Con mucha alegría y esperanza, compartimos con toda la comunidad del Colegio San Francisco Javier una noticia que nos llena de orgullo: nuestro exalumno, Diego Álvarez Ramírez, ha sido admitido al noviciado de la Compañía de Jesús.
Antes de que finalice este mes de enero, por encargo del P. Provincial, se nos ha comunicado que Diego —quien egresó de nuestro colegio en 2015— dará este importante paso en su vida vocacional, trasladándose a comienzos de marzo al Noviciado de la Provincia Argentina-Uruguaya en Montevideo.
Invitamos a todos los integrantes de la comunidad sanjavierina —estudiantes, educadores, familias y exalumnos— a encomendar a Diego en sus oraciones, especialmente en este tiempo de preparación antes de su partida a Montevideo.
¿Quién es Diego?
Diego tiene 28 años y, aunque nació en Temuco, se vinculó profundamente con Puerto Montt desde pequeño. Tras su paso por el San Javier, estudió Derecho en la Universidad Católica de Temuco y realizó un diplomado en Filosofía, disciplina que le apasiona junto con la historia. Actualmente se desempeña como administrador de empresa, combinando su formación profesional con una búsqueda espiritual constante.
«Dios me estaba invitando a un encuentro más profundo»: Una conversación con Diego
Para conocer más sobre su proceso y cómo su paso por el colegio influyó en su decisión, conversamos con él sobre este nuevo horizonte que emprende.
Una búsqueda de sentido
Diego, cuéntanos sobre este último tiempo: ¿Qué experiencias marcaron tu camino antes de ingresar al noviciado? “Estos últimos años han sido intensos y no exentos de dificultades; viví pérdidas y momentos de incertidumbre que me remecieron profundamente.

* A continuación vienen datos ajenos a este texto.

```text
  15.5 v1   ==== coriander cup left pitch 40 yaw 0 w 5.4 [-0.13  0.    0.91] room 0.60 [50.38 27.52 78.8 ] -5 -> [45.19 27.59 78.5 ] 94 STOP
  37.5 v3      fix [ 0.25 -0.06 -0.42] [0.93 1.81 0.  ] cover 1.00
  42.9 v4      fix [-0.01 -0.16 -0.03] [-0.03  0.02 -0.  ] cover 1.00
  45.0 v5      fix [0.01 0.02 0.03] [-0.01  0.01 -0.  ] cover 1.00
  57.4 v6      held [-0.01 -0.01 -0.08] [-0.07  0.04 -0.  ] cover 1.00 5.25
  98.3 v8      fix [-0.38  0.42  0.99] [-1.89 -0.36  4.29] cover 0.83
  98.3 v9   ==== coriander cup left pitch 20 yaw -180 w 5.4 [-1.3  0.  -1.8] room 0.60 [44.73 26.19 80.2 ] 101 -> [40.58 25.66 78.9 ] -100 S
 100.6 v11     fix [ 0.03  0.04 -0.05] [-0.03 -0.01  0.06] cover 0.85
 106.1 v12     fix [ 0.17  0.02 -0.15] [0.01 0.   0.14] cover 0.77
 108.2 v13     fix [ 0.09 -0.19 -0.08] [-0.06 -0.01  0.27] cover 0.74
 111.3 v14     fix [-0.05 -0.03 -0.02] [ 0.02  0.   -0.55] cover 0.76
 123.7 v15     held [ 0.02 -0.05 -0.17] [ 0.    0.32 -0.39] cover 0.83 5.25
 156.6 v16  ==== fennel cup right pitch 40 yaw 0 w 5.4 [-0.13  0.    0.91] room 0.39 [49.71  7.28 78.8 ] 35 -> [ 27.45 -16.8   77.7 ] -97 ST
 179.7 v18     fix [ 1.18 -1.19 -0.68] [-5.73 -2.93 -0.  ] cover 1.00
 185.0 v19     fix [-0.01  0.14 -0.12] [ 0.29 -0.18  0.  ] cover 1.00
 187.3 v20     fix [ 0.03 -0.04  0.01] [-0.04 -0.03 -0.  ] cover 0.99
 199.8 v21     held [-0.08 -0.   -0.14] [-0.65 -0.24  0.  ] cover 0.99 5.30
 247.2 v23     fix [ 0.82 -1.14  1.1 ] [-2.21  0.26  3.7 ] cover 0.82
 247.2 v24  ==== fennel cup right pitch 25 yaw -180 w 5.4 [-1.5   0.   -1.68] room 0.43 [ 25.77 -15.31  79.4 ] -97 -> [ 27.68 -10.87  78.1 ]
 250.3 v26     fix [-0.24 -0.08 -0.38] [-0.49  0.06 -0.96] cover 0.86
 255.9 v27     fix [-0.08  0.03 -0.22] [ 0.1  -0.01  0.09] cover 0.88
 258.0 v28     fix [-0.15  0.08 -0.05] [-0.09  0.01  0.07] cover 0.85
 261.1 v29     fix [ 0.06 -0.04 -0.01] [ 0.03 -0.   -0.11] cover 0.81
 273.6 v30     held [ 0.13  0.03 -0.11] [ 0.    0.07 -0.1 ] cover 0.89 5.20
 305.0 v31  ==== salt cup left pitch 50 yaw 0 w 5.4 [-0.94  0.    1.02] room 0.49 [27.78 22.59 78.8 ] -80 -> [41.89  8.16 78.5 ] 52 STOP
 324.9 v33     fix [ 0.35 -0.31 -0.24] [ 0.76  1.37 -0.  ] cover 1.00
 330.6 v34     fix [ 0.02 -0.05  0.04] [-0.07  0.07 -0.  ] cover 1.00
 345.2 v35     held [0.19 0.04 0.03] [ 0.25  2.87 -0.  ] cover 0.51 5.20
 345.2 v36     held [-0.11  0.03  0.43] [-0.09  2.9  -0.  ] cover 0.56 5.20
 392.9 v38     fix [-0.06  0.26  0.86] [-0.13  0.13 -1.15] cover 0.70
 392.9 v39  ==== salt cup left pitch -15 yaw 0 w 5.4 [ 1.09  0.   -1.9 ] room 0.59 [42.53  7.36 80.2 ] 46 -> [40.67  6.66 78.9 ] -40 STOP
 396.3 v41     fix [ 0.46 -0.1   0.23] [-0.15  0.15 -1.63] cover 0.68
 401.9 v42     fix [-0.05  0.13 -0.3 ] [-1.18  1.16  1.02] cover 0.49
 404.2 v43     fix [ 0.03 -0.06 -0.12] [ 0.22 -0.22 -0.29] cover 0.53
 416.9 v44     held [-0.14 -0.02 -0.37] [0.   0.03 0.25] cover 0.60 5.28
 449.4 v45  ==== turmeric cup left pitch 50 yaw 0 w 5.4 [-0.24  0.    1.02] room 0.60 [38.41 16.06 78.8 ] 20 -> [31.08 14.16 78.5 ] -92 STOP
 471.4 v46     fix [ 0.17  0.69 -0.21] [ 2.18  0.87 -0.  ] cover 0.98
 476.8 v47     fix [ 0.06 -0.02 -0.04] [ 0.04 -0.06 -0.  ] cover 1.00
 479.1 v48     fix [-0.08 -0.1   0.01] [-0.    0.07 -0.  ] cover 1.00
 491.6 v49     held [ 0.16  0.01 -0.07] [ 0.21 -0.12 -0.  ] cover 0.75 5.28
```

Sin embargo, mirando hacia atrás, veo que todo eso me ayudó a detenerme, a escuchar más y a preguntarme con honestidad qué quería Dios de mí. El estudio del Derecho y la Filosofía fueron etapas exigentes que me ayudaron a pensar sobre el sentido de la vida y la fe”.
¿Qué aprendizajes sientes que fueron claves en tu vocación? “Lo central fue una búsqueda muy sincera de sentido. No fue algo teórico, sino existencial: preguntarme para qué estaba viviendo y dónde sentía que Dios me quería. Descubrí que Él me estaba invitando, de manera muy paciente, a una vida de mayor entrega y servicio”.
El discernimiento y la espiritualidad ignaciana
¿Cómo fue el proceso de decidir entrar a la Compañía de Jesús? “Fue una etapa linda pero desafiante. El discernimiento no es lineal; hubo momentos de mucha paz y otros de dudas e inseguridades. El acompañamiento espiritual y la oración fueron mi brújula para tomar esta decisión con libertad”.
¿Qué es lo que más valoras del carisma de San Ignacio? “Siento que este camino ‘calza’ conmigo, con mi forma de mirar la vida. Valoro mucho el aprender a leer lo que pasa en el corazón y la idea de encontrar a Dios en todo. Para mí, la vocación no es algo rígido, sino una relación viva con Dios”.
Su huella en el Colegio San Francisco Javier
Mirando tu etapa escolar, ¿qué aspectos de la formación sanjavierina valoras hoy? “Si soy honesto, mi etapa en el colegio fue bastante normal; no era un alumno especialmente ‘ejemplo’. Sin embargo, con los años me doy cuenta de que las experiencias de servicio, como el Buen Samaritano, los Ejercicios Espirituales y los encuentros con Cristo, sembraron semillas que recién hoy comprendo mejor”.
¿De qué manera el ambiente del colegio aportó a tu decisión actual? “Lo vivido en el colegio fue fundamental. La formación humana y el ambiente comunitario me permitieron conocer de cerca el ‘modo de proceder’ de la Compañía. Sin esa experiencia, probablemente nunca habría considerado la vida jesuita como una posibilidad real. Ahí comenzó a gestarse esta vocación que hoy abrazo con alegría”.